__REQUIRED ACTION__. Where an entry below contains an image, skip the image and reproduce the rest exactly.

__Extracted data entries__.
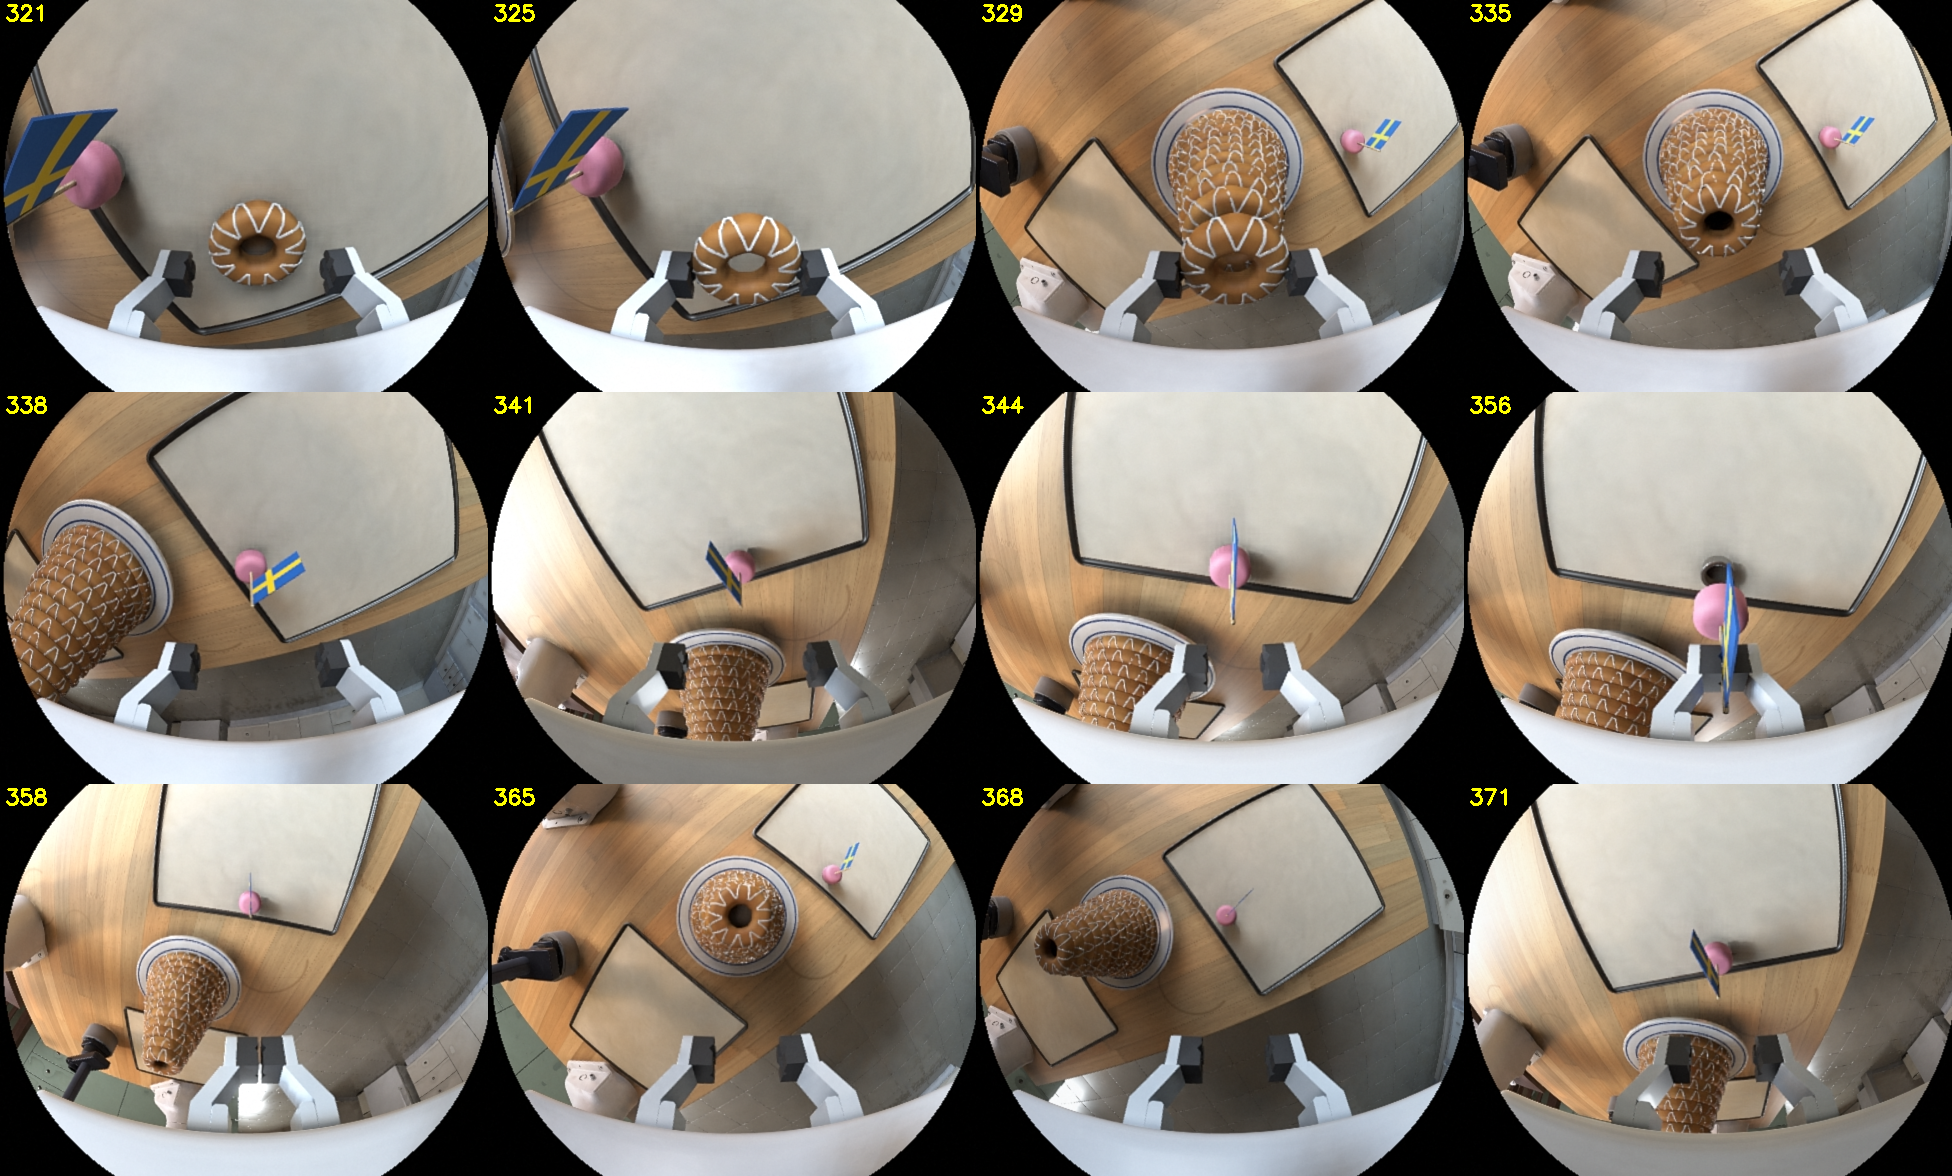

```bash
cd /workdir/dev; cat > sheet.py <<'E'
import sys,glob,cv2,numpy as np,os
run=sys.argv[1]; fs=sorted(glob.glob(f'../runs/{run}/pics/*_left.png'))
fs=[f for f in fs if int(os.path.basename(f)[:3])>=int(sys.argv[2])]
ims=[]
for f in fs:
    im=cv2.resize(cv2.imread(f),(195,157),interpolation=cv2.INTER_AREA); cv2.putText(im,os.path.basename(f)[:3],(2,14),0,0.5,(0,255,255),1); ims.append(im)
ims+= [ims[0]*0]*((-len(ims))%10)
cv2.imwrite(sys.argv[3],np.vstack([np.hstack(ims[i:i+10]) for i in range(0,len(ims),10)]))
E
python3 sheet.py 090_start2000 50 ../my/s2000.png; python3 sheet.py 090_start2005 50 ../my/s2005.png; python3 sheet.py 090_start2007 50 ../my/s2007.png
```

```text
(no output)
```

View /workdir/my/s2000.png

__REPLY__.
```bash
cd /workdir/dev; cat > sheet.py <<'E'
import sys,glob,cv2,numpy as np,os
run=sys.argv[1]; fs=sorted(glob.glob(f'../runs/{run}/pics/*_left.png'))
fs=[f for f in fs if int(os.path.basename(f)[:3])>=int(sys.argv[2])]
ims=[]
for f in fs:
    im=cv2.resize(cv2.imread(f),(195,157),interpolation=cv2.INTER_AREA); cv2.putText(im,os.path.basename(f)[:3],(2,14),0,0.5,(0,255,255),1); ims.append(im)
ims+= [ims[0]*0]*((-len(ims))%10)
cv2.imwrite(sys.argv[3],np.vstack([np.hstack(ims[i:i+10]) for i in range(0,len(ims),10)]))
E
python3 sheet.py 090_start2000 50 ../my/s2000.png; python3 sheet.py 090_start2005 50 ../my/s2005.png; python3 sheet.py 090_start2007 50 ../my/s2007.png
```

```text
(no output)
```

View /workdir/my/s2000.png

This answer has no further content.